2016
01.11

2016年1月11日 成人の日

らかす日誌

は、私の鬼門である。
日本各地でバカ騒ぎが繰り広げられる。ここでいうバカ騒ぎとは、一時流行った新成人による乱暴狼藉のことではない。成人式という儀式そのもののことである。

人間、19歳と20歳で、何が違う? 19歳の最後の日に布団に入り、翌朝目覚めて20歳になっていると、何が変わる?
私は、何も変わらなかった。朝日を顔に受けながら(と書いたが、当日、晴れていたのか雨が降っていたのかトンと記憶にない。まあ、劇的にするための表現とご理解いただきたい)、ああ、また1日が始まったな、と思っただけである。
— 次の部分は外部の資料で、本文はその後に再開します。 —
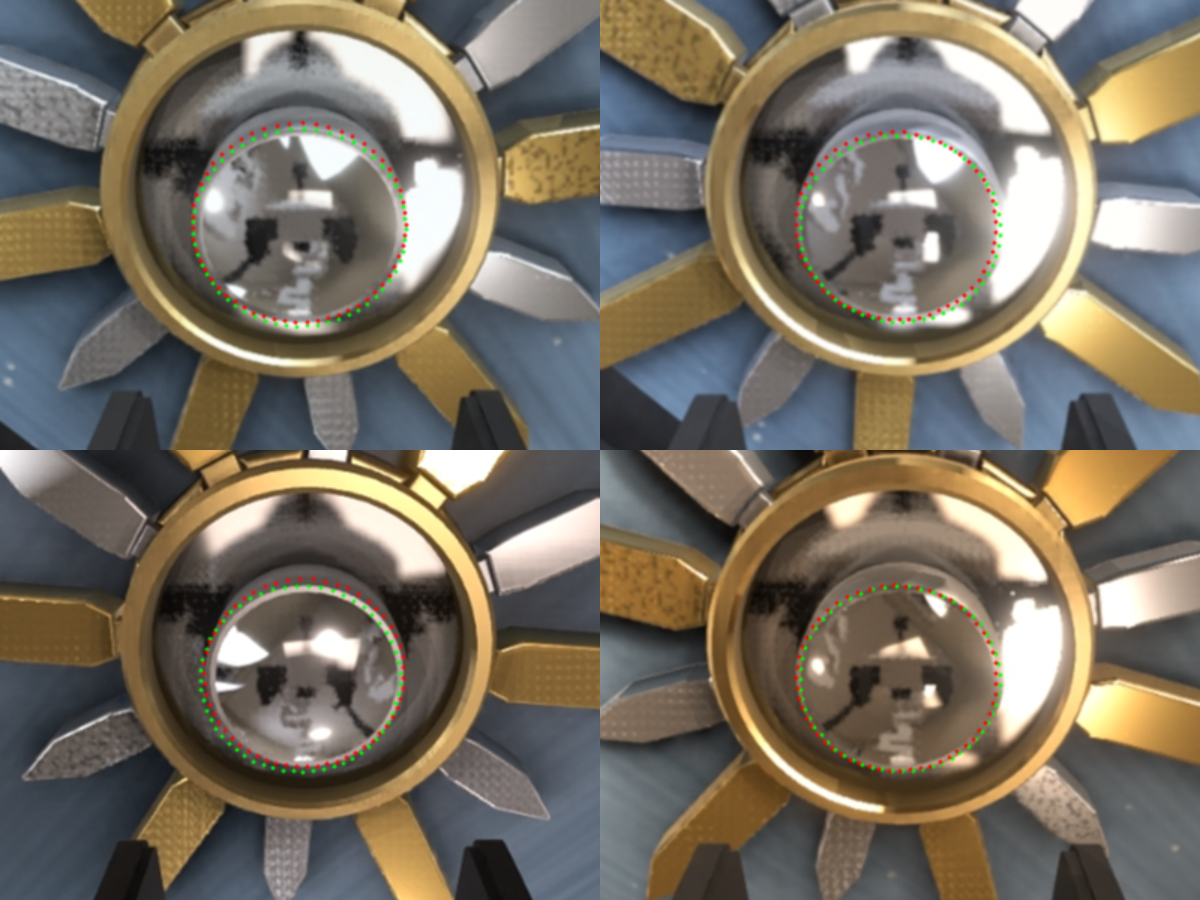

私は、成人式に出るはずの年、つまり20歳になって迎えた成人の日に、ジーパンにセーター、それに米軍払い下げではないかと思われるミリタリールックのジャケット姿で成人式会場の前にいた。頭はロングヘア。まあ、いま顧みればむさ苦しいとしかいいようがない姿である。で、その格好で会場に入ったかというと、足は一歩も踏み込まなかった。
手にはガリ版刷りのチラシを抱えていた。

「成人式、って何?」

「大人になるって何?」

「晴れ着姿で下らぬ式に出るのが大人になった印?」

詳しい中身は忘れたが、そんなことを書き連ねたチラシを、成人式会場に入ろうとする新成人、つまり私と同い年の連中に手渡していた。

まあ、個人的には

成人式粉砕闘争

の日であった。
だが、客観的には、それが私の成人式ではあった。

大人になるとは何か? 既存のあらゆる価値観を疑う自分を確立することではないか? それなのに、いつ、誰が、どのような動機で始めたか分からぬ自治体主催の成人式に出ることに何ほどの意味があるのか? それは、若い私が嫌悪して止まぬ、いまの社会に何の疑いも持たず、おりこうさんの一員になってしまうことではないのか?
おお、いやだ、いやだ。自分を取り巻く社会を疑いもせず、その一員になりきってひたすら上を目指す人生に、何の意味がある? 常識を、道徳を、権威を疑おうじゃないか。否定しようじゃないか。疑って、疑って、否定して、否定して、その中から新しい常識と道徳と権威を創り出そうではないか。それが、大人になるということではないのか?

あの若気の至りから46年。
己を顧みれば、世の塵芥にまみれてしまった時間ではあった。あれほど壊すこと、創ることにこだわりながら、その後の46年はひたすら普通の人になる時間、堕落する時間であったのかも知れないと思う。だから、いまの私は、新しい成人に伝えたいことなど何もない。それぞれに生きていけよ、というしかない。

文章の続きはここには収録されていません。